Breadwinning Gender Norms: A Field Experiment in Urban India

Last registered on January 07, 2024

Pre-Trial

Trial Information

General Information

Title
Breadwinning Gender Norms: A Field Experiment in Urban India
RCT ID
AEARCTR-0012211
Initial registration date
September 28, 2023

Initial registration date is when the trial was registered.

It corresponds to when the registration was submitted to the Registry to be reviewed for publication.

First published
October 04, 2023, 4:41 PM EDT

First published corresponds to when the trial was first made public on the Registry after being reviewed.

Last updated
January 07, 2024, 6:11 AM EST

Last updated is the most recent time when changes to the trial's registration were published.

Locations

Region

Primary Investigator

Affiliation
Massachusetts Institute of Technology

Other Primary Investigator(s)

PI Affiliation
MIT

Additional Trial Information

Status
In development
Start date
2023-10-04
End date
2024-12-31
Secondary IDs
Prior work
This trial does not extend or rely on any prior RCTs.
Abstract
A growing body of research suggests that gender norms within the household play an important role in constraining female labor supply (Bursztyn, Fujiwara, and Pallais 2017; Folke and Rickne 2020; Bursztyn, González, and Yanagizawa-Drott 2020). One norm that has attracted particular attention is the “breadwinning” norm – the idea that in heterosexual married couples, husbands should earn more than their wives. Despite considerable work in this area, there is still ongoing debate as to whether these norms explain the high density of married women who earn slightly less than their husbands (Bertrand, Kamenica, and Pan 2015; Zinovyeva and Tverdostup 2021; Gupta 2022). Moreover, if these norms are binding, it is unclear whether they are driven by self-image or social-image concerns and how they emerge in the bargaining process. There are two major challenges to answering these questions. The first is that cleanly measuring these preferences requires exogenous variation of wages in the vicinity of the husband’s income. The second is that to identify mechanisms one needs to measure preferences at different points in the bargaining process, as well as self-image and social-image concerns. To handle these challenges, we have partnered with a large vocational training provider in India that routinely connects its trainees with real job opportunities. This unique setting allows us to build an experiment to generate experimental variation in wages of job choices. We also plan to measure women’s gender attitudes, their beliefs about their peers’ attitudes, and how their preferences change before and after bargaining with their husbands.
External Link(s)

Registration Citation

Citation
Rajah, Kailash and Ishaana Talesara. 2024. "Breadwinning Gender Norms: A Field Experiment in Urban India." AEA RCT Registry. January 07. https://doi.org/10.1257/rct.12211-2.1
Experimental Details

Interventions

Intervention(s)
We vary wages on hypothetical jobs we offer to be in the vicinity of their husband’s wage.
Intervention Start Date
2023-10-04
Intervention End Date
2024-03-31

Primary Outcomes

Primary Outcomes (end points)
Women’s take-up decision of hypothetical jobs we offer in a phone survey. We measure their interest at different points in time, including before and after they have had time to speak with their husbands.
Primary Outcomes (explanation)
We want to study how women's job preferences/ labour supply changes as we offer them jobs at different wages. This will allow us to understand how women’s take-up decisions for different jobs change in relation to their husband’s income. We will also study their changes in job preferences before and after bargaining with their husbands.

Secondary Outcomes

Secondary Outcomes (end points)
We also measure information on gender attitudes and beliefs and whether or not the husband’s income varies month to month.
Secondary Outcomes (explanation)
We elicit the participant's gender attitudes and beliefs through a follow-up survey.

Experimental Design

Experimental Design
The study will target participants who are married and have recently graduated from our partner organization’s vocational training program. The partner organization will provide us with the list of trainees.

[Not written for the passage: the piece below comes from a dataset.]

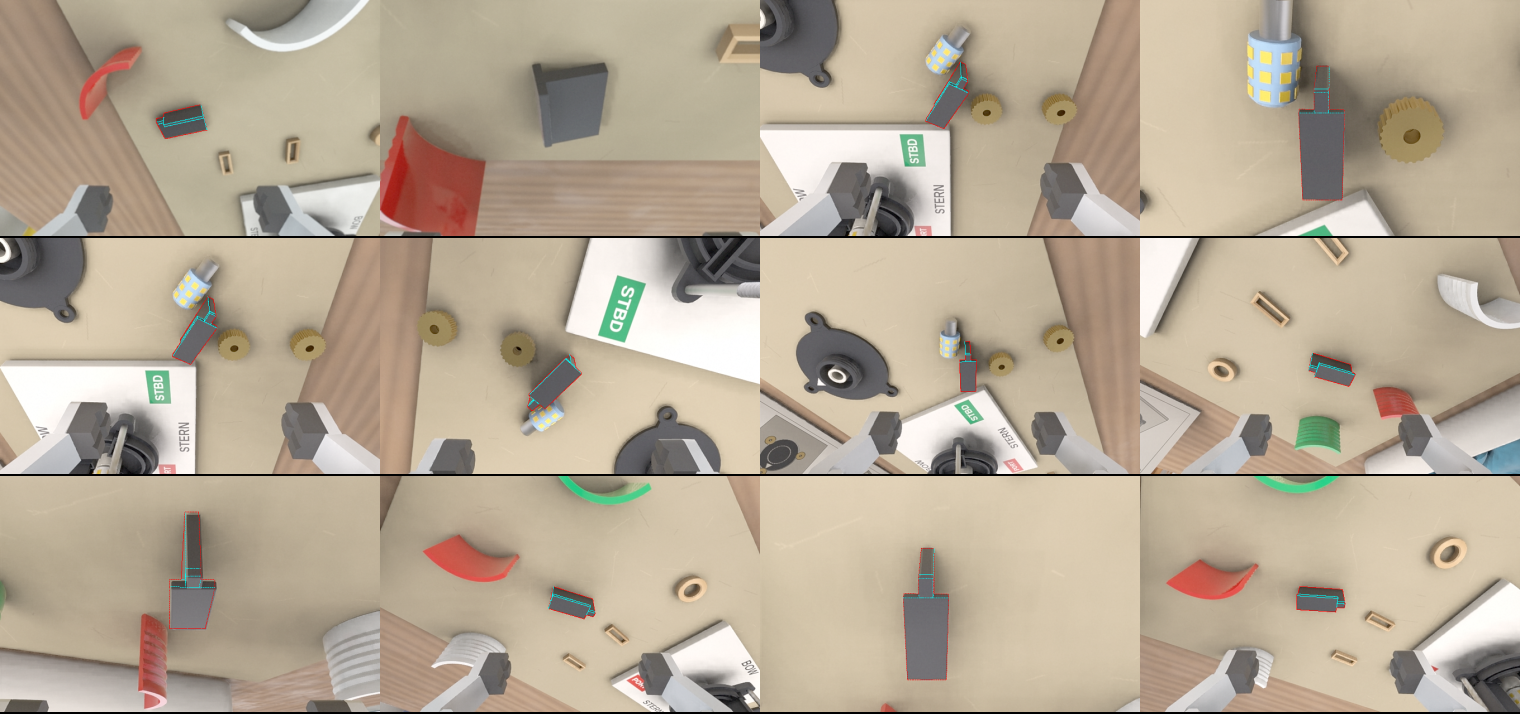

We will contact the trainees and ask them if they are interested in completing a short survey. If they are interested, we will conduct the first phone survey over the phone.

First Phone Survey
The participants will be answering some demographic questions at the beginning of the survey. Women who are no longer married or estranged from their husbands and women whose husbands aren’t working or decline to provide their income will be screened out and the survey will end for them.

Following the demographics section, we will ask the wife to put her husband on speaker phone and collect the husband’s demographics in the presence of the wife. We will elicit the husband’s income in front of the wife. Subsequently, we will continue collecting additional demographic information from the wife. We will then elicit the wife’s interest in applying for new job opportunities. For our main analysis, we will drop participants who initially reject all jobs. We will also drop participants for whom half of husband’s wage is more than the highest real job wage, or four times the husband’s wage is less than the lowest real job wage (at a given center). If they are interested we will explain to them the placement opportunities and the process we will be using to implement their choices. We will also explain to them the compensation they will receive for participating in the survey.
We will go through the placement opportunities one by one. We will offer up to 30 hypothetical jobs and 10 real jobs.

We randomize wages on hypothetical job offers to be between 0.5 and 1.5 times the husband’s income, which we use to test whether women avoid jobs that pay slightly above their husbands.

As secondary analysis, we will randomize:
Treatment- whether we WhatsApp the job details to husbands and ask them to discuss them
Control- whether we Whatsapp the jobs to the women and ask them to discuss the job opportunities with their husband and family

This will allow us to test whether decisions change after involving the husband. This is because it is important to try to capture not just initial decisions but what happens after the family is involved (as they will be when people actually have to attend jobs). We will exclude couples where the husband declines to provide their phone number.

Before ending the survey, we will confirm with the wife whether she wants to make any changes with regard to her interest in job opportunities and record the changes (if any). We do this before sending any of the jobs to their husband.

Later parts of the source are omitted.